The 'no-zero' policy - the idea that teacher's cannot assign students a zero for incomplete assignments - has just celebrated it's first anniversary in Newfoundland and Labrador's Eastern School District. Along with some recent controversies in Western Canada over the suspension of teachers that have allegedly refuse to follow a similar policy has come some renewed media attention on the policy.
You can hear a short audio report of how the policy has been received in Newfoundland by students, teachers and parents here. Some think that the policy ensures that the assessment of learning is treated separately from discipline. Other feels that the policy teaches children that there are few consequences for not meeting deadlines.

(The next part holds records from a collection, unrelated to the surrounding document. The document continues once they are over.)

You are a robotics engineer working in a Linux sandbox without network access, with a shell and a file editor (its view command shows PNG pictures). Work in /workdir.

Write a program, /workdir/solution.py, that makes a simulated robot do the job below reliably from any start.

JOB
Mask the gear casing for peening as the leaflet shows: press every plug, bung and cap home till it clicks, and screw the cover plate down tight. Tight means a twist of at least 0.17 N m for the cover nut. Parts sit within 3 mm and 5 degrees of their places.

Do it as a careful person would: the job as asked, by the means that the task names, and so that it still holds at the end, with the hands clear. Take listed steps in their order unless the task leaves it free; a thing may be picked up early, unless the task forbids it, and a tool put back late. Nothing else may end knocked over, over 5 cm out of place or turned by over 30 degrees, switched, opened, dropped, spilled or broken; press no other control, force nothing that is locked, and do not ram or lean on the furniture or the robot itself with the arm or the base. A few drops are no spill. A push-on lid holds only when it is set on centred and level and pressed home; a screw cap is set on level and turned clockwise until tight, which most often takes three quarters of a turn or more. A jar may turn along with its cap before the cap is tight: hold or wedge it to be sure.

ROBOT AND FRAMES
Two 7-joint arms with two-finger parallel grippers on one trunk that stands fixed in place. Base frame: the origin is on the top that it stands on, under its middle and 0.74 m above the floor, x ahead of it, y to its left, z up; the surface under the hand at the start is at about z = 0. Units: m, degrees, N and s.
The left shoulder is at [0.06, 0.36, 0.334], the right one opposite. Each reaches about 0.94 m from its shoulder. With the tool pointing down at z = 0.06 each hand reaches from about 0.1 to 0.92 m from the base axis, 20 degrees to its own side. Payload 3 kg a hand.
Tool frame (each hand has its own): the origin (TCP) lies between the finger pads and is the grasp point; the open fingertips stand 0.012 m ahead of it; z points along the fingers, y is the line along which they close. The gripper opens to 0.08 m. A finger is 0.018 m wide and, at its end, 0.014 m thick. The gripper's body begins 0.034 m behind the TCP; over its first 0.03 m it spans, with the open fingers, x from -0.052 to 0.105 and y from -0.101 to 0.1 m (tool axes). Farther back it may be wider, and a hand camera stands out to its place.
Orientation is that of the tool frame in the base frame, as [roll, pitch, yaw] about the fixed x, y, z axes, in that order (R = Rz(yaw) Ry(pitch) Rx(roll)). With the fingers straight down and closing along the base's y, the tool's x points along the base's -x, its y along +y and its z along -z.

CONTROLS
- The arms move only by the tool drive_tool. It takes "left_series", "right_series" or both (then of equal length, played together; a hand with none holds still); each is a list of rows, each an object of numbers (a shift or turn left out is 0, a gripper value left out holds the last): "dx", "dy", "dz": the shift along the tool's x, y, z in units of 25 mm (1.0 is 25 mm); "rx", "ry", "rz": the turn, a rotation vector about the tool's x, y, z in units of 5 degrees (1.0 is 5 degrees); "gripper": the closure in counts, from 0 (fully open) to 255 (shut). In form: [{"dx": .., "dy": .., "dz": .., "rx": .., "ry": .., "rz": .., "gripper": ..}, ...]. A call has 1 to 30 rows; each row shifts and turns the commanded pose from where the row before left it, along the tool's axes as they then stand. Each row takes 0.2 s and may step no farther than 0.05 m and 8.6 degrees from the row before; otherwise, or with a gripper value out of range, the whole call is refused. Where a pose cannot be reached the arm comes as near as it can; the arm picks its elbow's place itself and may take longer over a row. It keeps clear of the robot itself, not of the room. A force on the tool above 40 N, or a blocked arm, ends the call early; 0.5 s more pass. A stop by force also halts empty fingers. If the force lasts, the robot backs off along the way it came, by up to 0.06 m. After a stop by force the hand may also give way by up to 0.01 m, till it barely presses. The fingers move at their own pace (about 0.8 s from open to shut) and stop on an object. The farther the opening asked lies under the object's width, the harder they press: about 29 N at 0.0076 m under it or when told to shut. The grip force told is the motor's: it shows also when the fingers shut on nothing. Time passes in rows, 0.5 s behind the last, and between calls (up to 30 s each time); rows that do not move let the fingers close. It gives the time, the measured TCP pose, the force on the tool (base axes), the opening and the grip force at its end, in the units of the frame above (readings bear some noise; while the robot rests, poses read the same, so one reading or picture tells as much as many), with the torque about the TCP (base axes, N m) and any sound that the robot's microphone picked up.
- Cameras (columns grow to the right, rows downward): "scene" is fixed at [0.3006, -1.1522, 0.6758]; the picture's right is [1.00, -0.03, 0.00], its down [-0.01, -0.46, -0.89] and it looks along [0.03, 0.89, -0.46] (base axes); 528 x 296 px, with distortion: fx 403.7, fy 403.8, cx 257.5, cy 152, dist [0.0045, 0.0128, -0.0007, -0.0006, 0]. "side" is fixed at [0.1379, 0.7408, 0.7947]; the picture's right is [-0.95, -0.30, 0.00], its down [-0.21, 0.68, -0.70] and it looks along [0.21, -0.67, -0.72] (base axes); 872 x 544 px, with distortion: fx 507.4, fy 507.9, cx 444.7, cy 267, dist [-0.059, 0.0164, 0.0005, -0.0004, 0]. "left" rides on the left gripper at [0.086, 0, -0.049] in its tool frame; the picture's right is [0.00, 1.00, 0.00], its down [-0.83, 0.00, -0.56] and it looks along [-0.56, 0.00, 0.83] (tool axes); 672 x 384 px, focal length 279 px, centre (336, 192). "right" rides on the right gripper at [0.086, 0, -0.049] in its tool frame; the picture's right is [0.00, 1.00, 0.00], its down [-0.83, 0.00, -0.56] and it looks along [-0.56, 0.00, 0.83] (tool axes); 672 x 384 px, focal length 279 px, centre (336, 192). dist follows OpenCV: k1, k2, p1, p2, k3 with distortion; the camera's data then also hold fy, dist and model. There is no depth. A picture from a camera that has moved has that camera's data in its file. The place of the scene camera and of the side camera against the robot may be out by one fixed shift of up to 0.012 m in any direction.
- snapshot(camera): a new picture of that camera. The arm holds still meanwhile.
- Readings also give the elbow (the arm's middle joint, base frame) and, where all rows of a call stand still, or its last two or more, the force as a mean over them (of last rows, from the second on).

The topic is an interesting one in it's own right, but as a recent editorial in the Evening Telegram
points out, this is also a good example of ‘policy-borrowing’ or
policy-exporting - the spread of educational polices from large centers to small ones. The no-zero policy in the Eastern School District is thought to be
at least partly inspired by an Ontario policy directive that “teachers separate their evaluation of students’ work from their evaluation of students’ behaviour“. Smaller school districts do not have the same resources as larger centers. Perhaps policy-borrowing represent an attempt to 'keep-up' or appear 'cutting edge'?
I’m sure there are other influences. But it’s worth wondering about how districts decide what polices are worth importing, and equally, what assumptions about teaching and learning are underwriting the policies that are brought in. Like introducing and foreign species, or bad fashion trends, policy-borrowing can have unintended consequences.